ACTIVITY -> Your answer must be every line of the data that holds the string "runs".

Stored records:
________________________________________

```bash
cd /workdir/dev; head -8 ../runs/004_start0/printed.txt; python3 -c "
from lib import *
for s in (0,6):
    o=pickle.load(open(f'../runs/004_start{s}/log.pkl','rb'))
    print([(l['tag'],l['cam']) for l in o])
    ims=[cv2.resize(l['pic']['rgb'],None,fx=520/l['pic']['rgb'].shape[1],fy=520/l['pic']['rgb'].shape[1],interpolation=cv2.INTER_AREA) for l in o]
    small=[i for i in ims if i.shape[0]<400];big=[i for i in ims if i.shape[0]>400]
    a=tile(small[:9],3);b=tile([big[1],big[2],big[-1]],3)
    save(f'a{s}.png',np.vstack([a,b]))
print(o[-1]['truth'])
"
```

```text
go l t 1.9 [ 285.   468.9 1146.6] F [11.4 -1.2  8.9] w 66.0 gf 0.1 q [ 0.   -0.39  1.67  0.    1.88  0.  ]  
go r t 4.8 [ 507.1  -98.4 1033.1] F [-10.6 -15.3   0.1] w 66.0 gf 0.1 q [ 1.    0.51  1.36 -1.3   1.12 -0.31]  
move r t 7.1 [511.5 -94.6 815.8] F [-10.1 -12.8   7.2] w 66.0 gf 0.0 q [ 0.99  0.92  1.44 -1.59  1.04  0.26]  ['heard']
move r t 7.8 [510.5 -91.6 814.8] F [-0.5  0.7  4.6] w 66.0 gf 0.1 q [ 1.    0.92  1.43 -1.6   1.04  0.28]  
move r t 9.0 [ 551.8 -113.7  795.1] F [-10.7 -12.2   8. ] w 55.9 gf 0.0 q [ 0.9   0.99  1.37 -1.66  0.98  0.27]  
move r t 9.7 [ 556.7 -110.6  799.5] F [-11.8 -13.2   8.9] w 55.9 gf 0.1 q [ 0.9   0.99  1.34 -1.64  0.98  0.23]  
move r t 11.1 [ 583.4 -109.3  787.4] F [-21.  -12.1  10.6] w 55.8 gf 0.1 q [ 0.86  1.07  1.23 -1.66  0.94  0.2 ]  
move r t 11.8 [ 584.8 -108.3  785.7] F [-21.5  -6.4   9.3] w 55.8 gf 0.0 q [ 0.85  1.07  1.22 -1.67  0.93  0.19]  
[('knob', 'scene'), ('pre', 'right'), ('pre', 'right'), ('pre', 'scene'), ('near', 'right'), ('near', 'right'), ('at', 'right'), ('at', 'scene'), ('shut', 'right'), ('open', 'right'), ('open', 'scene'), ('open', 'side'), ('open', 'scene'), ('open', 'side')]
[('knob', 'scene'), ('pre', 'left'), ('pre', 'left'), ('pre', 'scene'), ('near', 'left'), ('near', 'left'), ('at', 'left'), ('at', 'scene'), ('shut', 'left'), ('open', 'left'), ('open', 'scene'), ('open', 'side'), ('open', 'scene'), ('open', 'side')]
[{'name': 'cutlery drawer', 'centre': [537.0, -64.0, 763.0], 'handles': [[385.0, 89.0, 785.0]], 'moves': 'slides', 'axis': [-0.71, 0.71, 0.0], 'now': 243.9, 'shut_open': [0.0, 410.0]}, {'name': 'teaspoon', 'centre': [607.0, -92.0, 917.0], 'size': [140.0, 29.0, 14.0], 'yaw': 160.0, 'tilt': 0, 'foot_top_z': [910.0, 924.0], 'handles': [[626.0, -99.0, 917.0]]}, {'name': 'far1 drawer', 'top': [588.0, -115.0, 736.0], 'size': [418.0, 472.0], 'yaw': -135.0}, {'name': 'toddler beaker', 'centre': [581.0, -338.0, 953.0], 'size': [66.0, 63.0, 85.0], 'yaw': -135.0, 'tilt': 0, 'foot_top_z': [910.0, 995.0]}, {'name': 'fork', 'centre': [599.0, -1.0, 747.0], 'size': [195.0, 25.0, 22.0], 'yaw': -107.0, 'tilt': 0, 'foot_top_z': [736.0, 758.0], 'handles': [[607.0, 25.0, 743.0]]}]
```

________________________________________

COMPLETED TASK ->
cd /workdir/dev; head -8 ../runs/004_start0/printed.txt; python3 -c "
    o=pickle.load(open(f'../runs/004_start{s}/log.pkl','rb'))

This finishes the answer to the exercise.